Plaintiff testified, that, as he stood about fifteen feet east of the main line track flagging the crossing, he first noticed his brother's automobile a block west of Main Street coming east on Walnut Street; that the automobile continued across Main Street and toward the railroad crossing without checking speed, traveling on the south side of Walnut Street "three or four feet from the curb;" that he thought his brother "could stop;" that the automobile was not moving so fast as to cause him to think it would not stop by the time it reached the passing track (the west track); and that he did not think "it was not going to stop until it got to this passing track" (it is 12 feet 8½ inches from the west rail of the passing track to the west rail of the main line track). At another place plaintiff says that the automobile had come to within "about 8 feet" of the passing track "when" he "first suspected that it would not be able to stop," which would make the automobile at that instant twenty feet and eight and one-half inches, or approximately twenty-one feet, from the west rail of the main line track moving at a speed of about twelve miles an hour. Plaintiff says that when he "got that impression" or "feeling" that "the automobile wasn't going to stop" he "stepped forward" about three feet, to within about twelve feet of the track; that the "front of the train" was then "40 or 45 feet back" (south of the south line of the crossing) and the train was moving at a speed of "16 or 18 miles an hour;" that upon stepping forward he turned and faced south toward the train (until then he had continued facing west) and that, holding the stop sign in his right hand, he waved his left hand toward the train, "jumping up and down and screaming."
Plaintiff apparently would draw upon certain testimony of defendant's fireman, called as a witness by defendant. The fireman was keeping a lookout ahead from the west side of the cab of the northbound engine, the side from which the automobile approached the track. He testified that when the "front of the engine was just south of the (south) edge of the crossing" he saw the automobile come from behind the building, which we have described, situate at the southeast corner of Main and Walnut streets, fronting on Main and extending approximately twenty-four feet east adjacent to Walnut Street. It will be recalled that the east line of this building is twenty-six and seven-tenths feet from the west rail of the main line track. The fireman says about half of the automobile came into view at the instant he first saw it clearing the building line, thus it appears that the front of the automobile, at that point of time, was at the approximate distance from the main line track at which plaintiff says he first realized or "got the impression" the automobile was "not going to stop" and upon appreciation of that fact stepped forward, faced south and waved his left hand at the train; this is confirmed by the fireman's stated estimate that when he first saw the moving automobile the front was then within "20 or 22 feet of the main line track." The fireman further testified that the instant he saw the moving automobile emerge from the building line he called, "whoa" to the engineer, an emergency signal, and the engineer "immediately cut into an emergency application." The train came to stop on and "blocking" the crossing.
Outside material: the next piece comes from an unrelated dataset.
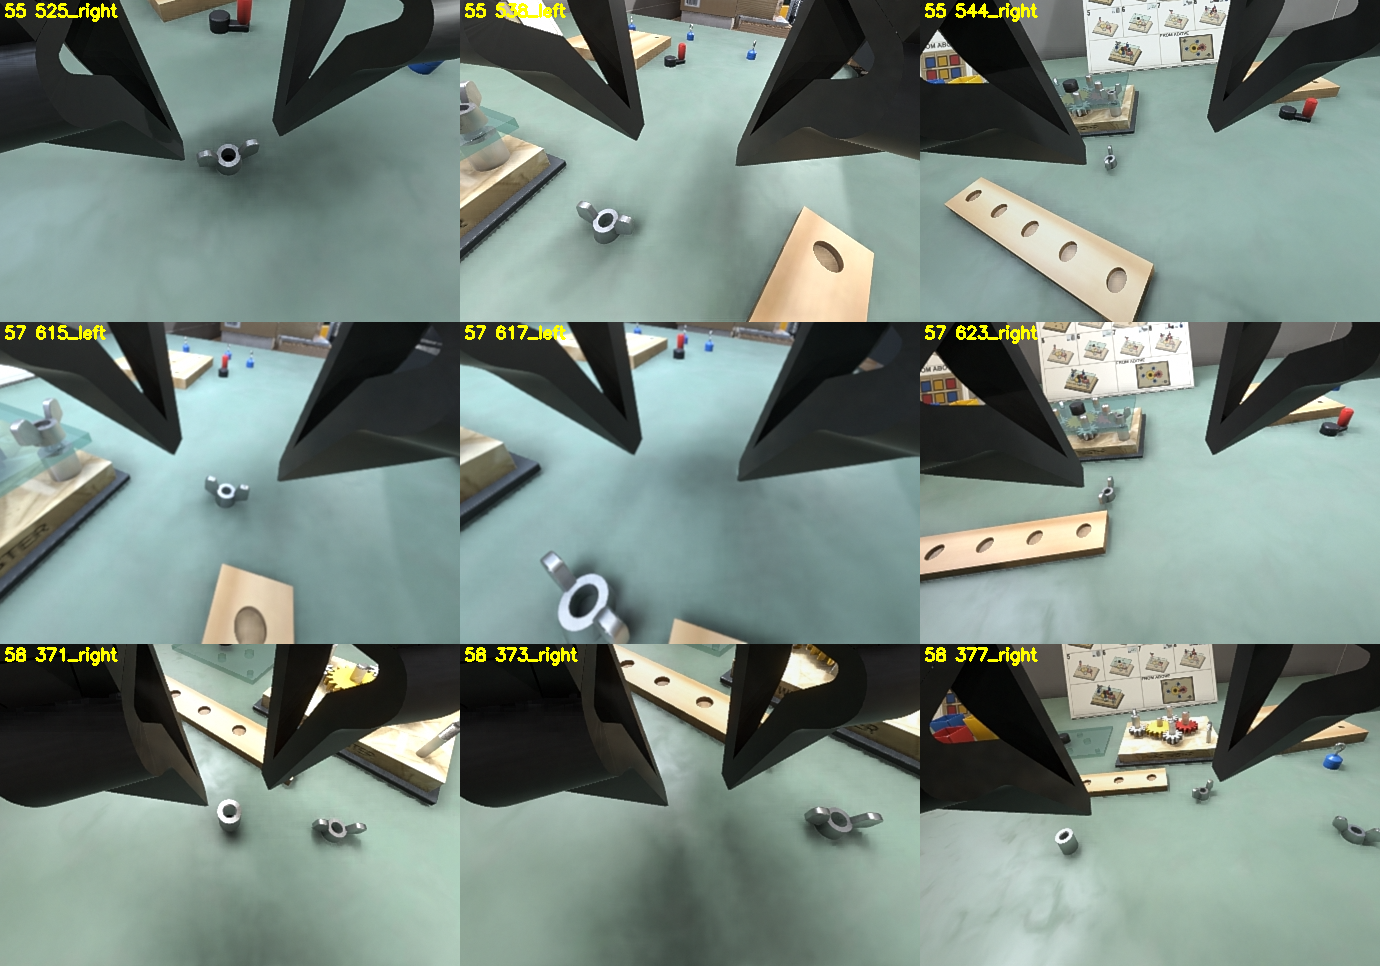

The train was composed of engine and tender, "mail car, baggage car, chair car and sleeper." When the train came to a stop the north end of the chair car, the third coach, was south of the south side of the crossing, just how far is not clear but as stated by the conductor, called as a witness by plaintiff, it seems that about half of the length of the coach north of and preceding the chair car extended south of the south side of the crossing.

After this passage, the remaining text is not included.